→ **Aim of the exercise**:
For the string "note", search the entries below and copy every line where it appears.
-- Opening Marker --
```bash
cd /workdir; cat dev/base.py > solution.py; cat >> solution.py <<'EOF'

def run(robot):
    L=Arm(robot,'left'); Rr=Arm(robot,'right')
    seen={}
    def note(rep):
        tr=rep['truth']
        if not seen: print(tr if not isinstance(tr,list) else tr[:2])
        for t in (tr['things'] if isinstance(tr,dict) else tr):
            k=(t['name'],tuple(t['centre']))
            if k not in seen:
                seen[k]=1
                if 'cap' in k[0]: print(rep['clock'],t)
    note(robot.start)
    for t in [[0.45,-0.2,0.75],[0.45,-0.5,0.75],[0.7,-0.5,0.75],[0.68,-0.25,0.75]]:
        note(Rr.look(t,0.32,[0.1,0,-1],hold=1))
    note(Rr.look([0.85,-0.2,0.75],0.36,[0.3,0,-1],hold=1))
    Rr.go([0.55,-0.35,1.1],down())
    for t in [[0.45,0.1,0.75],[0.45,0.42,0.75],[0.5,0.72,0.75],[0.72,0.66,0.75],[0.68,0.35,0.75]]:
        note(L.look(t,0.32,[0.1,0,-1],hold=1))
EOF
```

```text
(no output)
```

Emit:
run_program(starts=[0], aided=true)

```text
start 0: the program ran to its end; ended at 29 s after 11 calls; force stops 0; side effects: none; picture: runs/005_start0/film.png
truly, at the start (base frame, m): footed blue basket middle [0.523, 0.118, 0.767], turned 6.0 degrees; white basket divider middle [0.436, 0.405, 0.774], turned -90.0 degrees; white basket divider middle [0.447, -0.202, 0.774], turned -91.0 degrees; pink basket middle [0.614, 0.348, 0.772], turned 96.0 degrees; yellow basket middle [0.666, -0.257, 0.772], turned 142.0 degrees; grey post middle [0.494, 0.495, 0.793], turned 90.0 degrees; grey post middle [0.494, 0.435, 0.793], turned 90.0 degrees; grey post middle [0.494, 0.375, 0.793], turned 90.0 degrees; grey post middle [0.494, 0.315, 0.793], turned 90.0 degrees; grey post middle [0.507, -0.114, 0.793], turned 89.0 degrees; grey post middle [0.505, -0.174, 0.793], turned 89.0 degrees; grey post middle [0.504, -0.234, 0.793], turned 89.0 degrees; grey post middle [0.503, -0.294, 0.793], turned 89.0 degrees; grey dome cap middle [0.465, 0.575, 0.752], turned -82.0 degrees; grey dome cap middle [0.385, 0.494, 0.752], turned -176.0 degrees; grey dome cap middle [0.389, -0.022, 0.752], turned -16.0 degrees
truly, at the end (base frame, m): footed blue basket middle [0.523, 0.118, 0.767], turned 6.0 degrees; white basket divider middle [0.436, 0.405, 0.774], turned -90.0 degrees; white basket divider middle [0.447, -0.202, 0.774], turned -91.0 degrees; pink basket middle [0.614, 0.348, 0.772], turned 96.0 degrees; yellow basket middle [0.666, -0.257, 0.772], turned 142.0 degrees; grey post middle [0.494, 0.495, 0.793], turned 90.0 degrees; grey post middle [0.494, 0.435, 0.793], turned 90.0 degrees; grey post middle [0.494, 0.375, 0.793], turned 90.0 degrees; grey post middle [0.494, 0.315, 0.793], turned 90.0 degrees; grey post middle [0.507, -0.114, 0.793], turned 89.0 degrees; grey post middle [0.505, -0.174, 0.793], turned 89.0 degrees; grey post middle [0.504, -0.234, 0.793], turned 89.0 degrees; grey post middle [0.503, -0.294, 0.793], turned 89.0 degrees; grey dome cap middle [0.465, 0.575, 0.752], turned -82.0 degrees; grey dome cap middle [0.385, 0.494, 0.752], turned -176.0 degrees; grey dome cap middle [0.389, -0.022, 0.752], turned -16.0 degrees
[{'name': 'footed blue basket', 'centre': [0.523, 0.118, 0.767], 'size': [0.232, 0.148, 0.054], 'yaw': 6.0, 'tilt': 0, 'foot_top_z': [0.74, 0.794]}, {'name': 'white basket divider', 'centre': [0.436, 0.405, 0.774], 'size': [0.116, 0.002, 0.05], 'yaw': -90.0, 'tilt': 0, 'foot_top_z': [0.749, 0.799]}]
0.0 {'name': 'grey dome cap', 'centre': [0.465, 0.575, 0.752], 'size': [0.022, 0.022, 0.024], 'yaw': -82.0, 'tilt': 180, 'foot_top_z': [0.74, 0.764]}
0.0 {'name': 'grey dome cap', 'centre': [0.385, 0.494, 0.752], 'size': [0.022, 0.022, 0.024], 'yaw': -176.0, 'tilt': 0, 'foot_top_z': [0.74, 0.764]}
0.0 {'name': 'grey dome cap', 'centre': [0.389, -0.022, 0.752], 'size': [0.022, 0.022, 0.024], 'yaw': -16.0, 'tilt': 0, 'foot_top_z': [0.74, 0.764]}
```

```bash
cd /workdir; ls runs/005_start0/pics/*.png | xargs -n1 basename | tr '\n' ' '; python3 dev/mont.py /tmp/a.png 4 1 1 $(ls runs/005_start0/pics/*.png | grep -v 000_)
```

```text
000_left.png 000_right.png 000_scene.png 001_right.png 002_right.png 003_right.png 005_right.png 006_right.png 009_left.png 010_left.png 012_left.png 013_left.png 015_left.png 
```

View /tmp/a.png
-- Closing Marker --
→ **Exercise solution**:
    def note(rep):
    note(robot.start)
        note(Rr.look(t,0.32,[0.1,0,-1],hold=1))
    note(Rr.look([0.85,-0.2,0.75],0.36,[0.3,0,-1],hold=1))
        note(L.look(t,0.32,[0.1,0,-1],hold=1))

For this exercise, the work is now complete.